Noelia Towers
JUXTAPOZ|Summer 2024
Empathy and Enlightenment
Gwynned Vitello
Noelia Towers

A successful short story may be a writer's greatest challenge. There's no space for meandering, verbose flourishes, a cast of characters, and the landing has to stick. Only a confident voice can frame the hook, invent that memorable protagonist, and concoct a twist that grabs the viewer. Noelia Towers is a master of such impact, but she does it with oils on a single canvas, usually painting a solitary subject, whether a fraught pair of hands, a partially obscured face or a decaying bouquet of flowers. Unexpected vantage points, bold color choices and focused specificity seduce us in an invitation to join her as collaborators in this collective mystery of life, love and longing. Like lucky readers of a good short story, we get to engage with vulnerability, conflict, and mystery in Noelia's beautiful, haunting portrayals.
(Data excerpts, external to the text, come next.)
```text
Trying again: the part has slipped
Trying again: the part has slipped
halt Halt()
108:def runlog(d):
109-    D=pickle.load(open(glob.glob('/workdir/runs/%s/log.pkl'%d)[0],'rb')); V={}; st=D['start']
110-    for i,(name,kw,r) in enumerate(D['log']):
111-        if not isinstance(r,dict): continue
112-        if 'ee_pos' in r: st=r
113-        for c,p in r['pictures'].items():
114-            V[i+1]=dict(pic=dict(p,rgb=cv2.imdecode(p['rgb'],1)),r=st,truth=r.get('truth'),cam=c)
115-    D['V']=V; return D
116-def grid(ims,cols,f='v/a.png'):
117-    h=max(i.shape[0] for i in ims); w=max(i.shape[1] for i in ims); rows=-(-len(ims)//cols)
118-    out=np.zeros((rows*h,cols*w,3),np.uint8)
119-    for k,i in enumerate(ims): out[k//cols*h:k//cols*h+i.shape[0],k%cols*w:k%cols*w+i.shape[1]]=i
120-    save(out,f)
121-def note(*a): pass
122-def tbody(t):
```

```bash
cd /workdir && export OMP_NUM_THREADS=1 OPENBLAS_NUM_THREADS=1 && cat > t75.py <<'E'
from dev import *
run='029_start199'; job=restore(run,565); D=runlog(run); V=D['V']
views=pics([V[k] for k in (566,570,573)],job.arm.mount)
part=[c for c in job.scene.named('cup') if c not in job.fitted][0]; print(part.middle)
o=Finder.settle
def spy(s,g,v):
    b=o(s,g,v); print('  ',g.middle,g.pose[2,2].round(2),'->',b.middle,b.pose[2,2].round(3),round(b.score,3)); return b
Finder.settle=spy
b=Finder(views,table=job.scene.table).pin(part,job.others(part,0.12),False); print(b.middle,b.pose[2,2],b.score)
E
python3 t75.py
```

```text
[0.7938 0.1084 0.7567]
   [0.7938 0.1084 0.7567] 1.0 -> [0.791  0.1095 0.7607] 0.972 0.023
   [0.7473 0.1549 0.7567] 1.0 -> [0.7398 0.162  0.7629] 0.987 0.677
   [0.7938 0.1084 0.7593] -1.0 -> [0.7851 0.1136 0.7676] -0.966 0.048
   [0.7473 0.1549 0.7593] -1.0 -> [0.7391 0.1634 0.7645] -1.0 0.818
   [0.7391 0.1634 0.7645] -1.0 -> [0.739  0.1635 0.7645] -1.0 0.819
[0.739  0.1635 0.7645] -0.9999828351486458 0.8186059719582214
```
Gwynned Vitello: I feel that there's an absolutely unblinking honesty about Spanish portraiture. It's never prettified or sentimental. Being a native of Barcelona, I wonder if you agree with me. Do you feel that Spanish blood in your art?

Noelia Towers: As a Catalonian with a deep sense of the complexities surrounding our identity and history, my perspective is marked by the struggle and tension inherent in our region's relationship with Spain, particularly its historical association with fascism.